By using the provided script, we can also start the kiosk approach with the following command. Do this via SSH so you can still interact with the terminal and see the application log in case something goes wrong. Press CONTROL+C to stop the application from the SSH terminal.

$ cd /home/pi/pi4j-example-javafx/target/distribution
$ sudo bash run-kiosk.sh

Extra Tips

Gluon Documentation

Gluon keeps the documentation for Raspberry Pi constantly updated, keep an eye on docs.gluonhq.com/#_javafx_on_embedded to stay up-to-date.

64-bit OS and JavaFX

If you want to go 64-bit, you can use the same approach. There is no official 64-bit Raspberry Pi OS yet, but you can find more information on "Faster & More Reliable 64-bit OS on Raspberry Pi 4 with USB Boot".

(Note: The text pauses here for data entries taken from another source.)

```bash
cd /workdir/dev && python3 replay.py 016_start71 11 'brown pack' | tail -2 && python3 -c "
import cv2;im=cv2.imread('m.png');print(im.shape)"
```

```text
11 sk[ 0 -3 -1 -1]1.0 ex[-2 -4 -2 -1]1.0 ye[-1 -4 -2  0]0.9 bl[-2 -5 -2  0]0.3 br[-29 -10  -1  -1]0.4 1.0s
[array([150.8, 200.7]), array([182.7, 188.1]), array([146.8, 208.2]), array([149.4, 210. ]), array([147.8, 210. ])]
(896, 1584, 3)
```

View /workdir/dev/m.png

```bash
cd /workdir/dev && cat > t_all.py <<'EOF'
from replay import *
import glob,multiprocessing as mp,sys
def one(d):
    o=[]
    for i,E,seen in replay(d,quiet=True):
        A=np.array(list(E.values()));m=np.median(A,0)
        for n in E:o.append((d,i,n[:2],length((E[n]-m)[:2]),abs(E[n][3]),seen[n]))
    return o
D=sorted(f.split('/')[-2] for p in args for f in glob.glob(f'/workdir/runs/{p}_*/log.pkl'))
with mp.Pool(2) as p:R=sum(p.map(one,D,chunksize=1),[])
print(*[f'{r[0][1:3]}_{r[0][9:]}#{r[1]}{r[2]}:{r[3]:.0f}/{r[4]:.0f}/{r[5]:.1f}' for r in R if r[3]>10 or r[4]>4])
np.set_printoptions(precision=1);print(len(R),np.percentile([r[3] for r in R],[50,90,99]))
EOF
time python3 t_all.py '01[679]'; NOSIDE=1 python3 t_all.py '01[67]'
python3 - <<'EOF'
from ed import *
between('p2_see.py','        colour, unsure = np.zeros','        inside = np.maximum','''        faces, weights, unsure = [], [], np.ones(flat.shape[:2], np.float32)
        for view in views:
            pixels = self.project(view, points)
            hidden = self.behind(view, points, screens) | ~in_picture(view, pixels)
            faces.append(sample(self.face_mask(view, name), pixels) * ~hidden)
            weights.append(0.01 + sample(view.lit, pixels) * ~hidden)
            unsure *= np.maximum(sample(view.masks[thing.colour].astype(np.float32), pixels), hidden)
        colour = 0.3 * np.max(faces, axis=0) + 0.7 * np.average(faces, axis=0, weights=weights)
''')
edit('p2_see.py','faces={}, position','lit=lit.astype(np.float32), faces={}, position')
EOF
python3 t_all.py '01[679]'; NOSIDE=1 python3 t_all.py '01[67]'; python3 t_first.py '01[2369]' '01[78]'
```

The matching JavaFX SDK is available at gluonhq.com/download/javafx-17-ea-sdk-linux-aarch64.

Unclutter

Another great addition for a kiosk approach is Unclutter, a small tool which hides your mouse cursor when you do not need it. You only have to move the mouse for the cursor to reappear.

sudo apt install unclutter

Conclusion

Write once, run everywhere? Yes, even on Raspberry Pi and in kiosk mode! Java and JavaFX rule once more!

Thanks again to the Gluon team for their support while setting up the startup scripts for this post and their
ongoing work to support and push the OpenJFX project.